Cicéron, dans le troisième livre des Tusculanes, dit que Théophraste mourant se plaignit de la nature, de ce qu'elle avait accordé aux cerfs et aux corneilles une vie si longue, qui leur est inutile, lorsqu'elle n'avait donné aux hommes qu'une vie très-courte, bien qu'il leur importe si fort de vivre longtemps; que, si l'âge des hommes eût pu s'étendre à un plus grand nombre d'années, il serait arrivé que leur vie aurait été cultivée par une doctrine universelle, et qu'il n'y aurait eu dans le monde ni art ni science qui n'eût atteint sa perfection (18). Et saint Jérôme, dans l'endroit déja cité, assure que Théophraste, à l'âge de cent sept ans, frappé de la maladie dont il mourut, regretta de sortir de la vie dans un temps où il ne faisait que commencer à être sage (19).

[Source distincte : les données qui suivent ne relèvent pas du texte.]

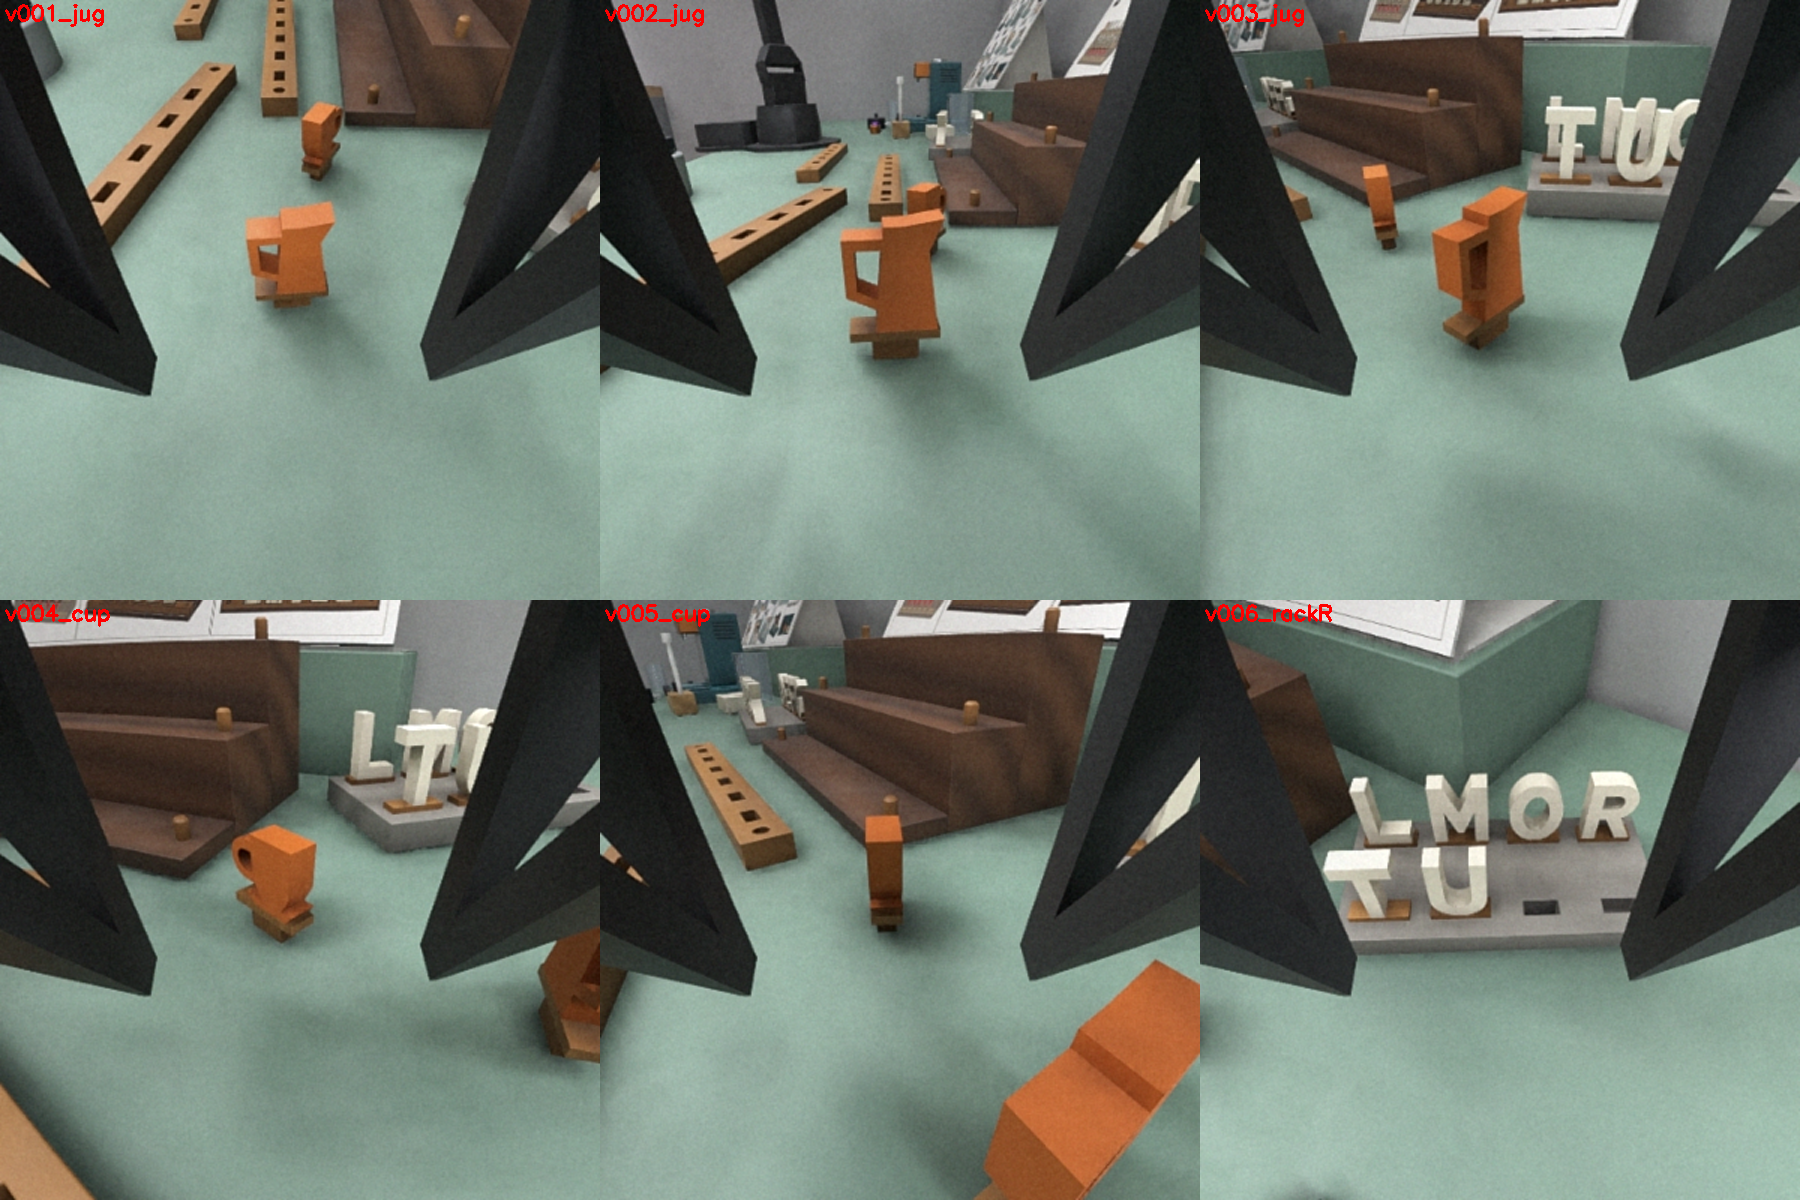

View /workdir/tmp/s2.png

Il avait coutume de dire qu'il ne faut pas aimer ses amis pour les éprouver, mais les éprouver pour les aimer; que les amis doivent être communs entre les frères, comme tout est commun entre les amis; que l'on devait plutôt se fier à un cheval sans frein, qu'à celui qui parle sans jugement; que la plus forte dépense que l'on puisse faire est celle du temps. Il dit un jour à un homme qui se taisait à table dans un festin : « Si tu es un habile homme, << tu as tort de ne pas parler; mais s'il n'est pas « ainsi, tu en sais beaucoup. » Voilà quelques-unes de ses maximes (20).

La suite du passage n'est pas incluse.